Of course, sending out the buses is one thing in Kalamazoo, and quite another in Zimbabwe. First, different bus models require different retrofits. Sandoval says that the Zimbabwean group, Chitungwiza Progressive Residents Association (CHIPRA), “will be using school buses, so, obviously, major modifications of the design” are in order, although she adds that “thinking through the layout, it’s somewhat similar.”

The water supply might be a tougher issue. In San Francisco, the organization draws water from fire hydrants and dumps dirtied water into sewer drains, and the city’s infrastructure can accommodate this. These options allow the bus to carry not much more than a water-heating system, a boon for design and lightweight operation. The same possibilities aren’t available in a place like Chitungwiza, an urban community of some 365,000 people near Zimbabwe’s capital of Harare. Admire Mutize, a CHIPRA representative and Lava Mae’s contact in the area, calls his community a “shanty town or slum,” and says, “There are no sanitation services, especially water and sewage.” This isn’t just true for people who sleep in the streets, but for people with homes. It’s a challenge virtually no project in a developed city would have to surmount.

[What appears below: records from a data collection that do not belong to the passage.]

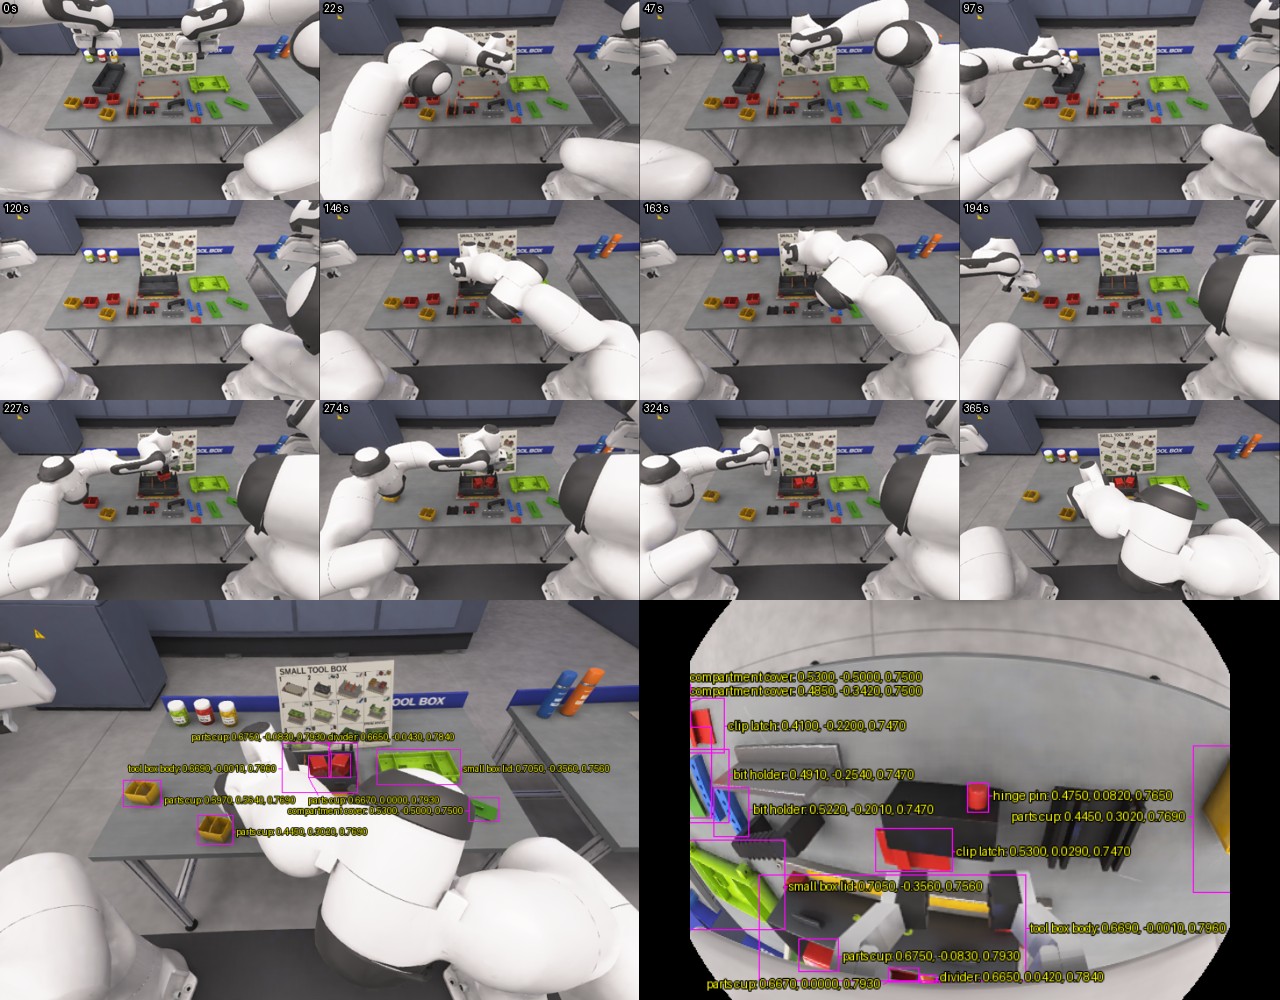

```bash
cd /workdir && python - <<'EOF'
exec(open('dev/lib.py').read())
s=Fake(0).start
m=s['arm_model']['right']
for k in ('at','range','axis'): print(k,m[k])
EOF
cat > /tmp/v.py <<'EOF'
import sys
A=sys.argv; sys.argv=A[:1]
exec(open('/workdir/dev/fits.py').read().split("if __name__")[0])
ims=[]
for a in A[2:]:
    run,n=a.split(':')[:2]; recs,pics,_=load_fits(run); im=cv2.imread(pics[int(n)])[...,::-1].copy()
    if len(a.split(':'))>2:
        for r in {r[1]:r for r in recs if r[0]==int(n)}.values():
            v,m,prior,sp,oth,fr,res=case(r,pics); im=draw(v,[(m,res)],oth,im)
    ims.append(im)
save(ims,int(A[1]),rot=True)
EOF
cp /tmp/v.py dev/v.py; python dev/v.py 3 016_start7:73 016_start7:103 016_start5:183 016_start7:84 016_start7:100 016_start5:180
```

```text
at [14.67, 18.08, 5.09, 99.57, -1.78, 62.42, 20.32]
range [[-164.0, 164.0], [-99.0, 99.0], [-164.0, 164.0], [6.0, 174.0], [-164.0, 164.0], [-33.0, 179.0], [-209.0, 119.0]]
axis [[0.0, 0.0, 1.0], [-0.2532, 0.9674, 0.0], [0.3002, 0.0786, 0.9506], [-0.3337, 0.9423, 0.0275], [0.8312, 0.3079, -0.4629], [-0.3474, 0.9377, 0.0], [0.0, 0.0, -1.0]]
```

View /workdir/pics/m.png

Sandoval notes that freestanding water tanks, water pipe-splicing and bladders to hold waste water are possible options for adapting to underdeveloped sanitation systems. What the Chitungwiza group will ultimately do is not quite clear. Mutize says, “We are trying to adopt a model” that will work within local constraints.

By necessity, that model might deviate even farther from the San Francisco plan. Mutize emphasizes the group’s pressing need for funding, and he admits they’ll need to seek user fees: “We will be charging an access fee because we need some funds to run it … and also for maintaining.” He describes “one million dollars for around thirty minutes’ access,” a very small sum in the country’s mind-bogglingly devalued currency.

For her part, Sandoval says she wants the project to focus on providing free showers to the homeless and most vulnerable within a community. Of course, the project wasn’t originally intended for a city where hundreds of thousands need shower services — but Lava Mae’s unusual openness might accommodate such a shift.

“It’s best to adopt the attitude that you’re designing with, not for, stakeholders,” advises a recent Harvard Business Review article about companies creating products for developing and developed economies. But Lava Mae has already gone one step farther: Its open-source approach allows Zimbabweans, who are better than anyone at understanding their own context, to design and control the project themselves.

In this way, Lava Mae’s emphasis on human dignity extends past the shower itself — and, in so doing, might scale an array of design challenges that would be daunting for anyone.

The “Health Horizons: Innovation and the Informal Economy” column is made possible with the support of the Rockefeller Foundation.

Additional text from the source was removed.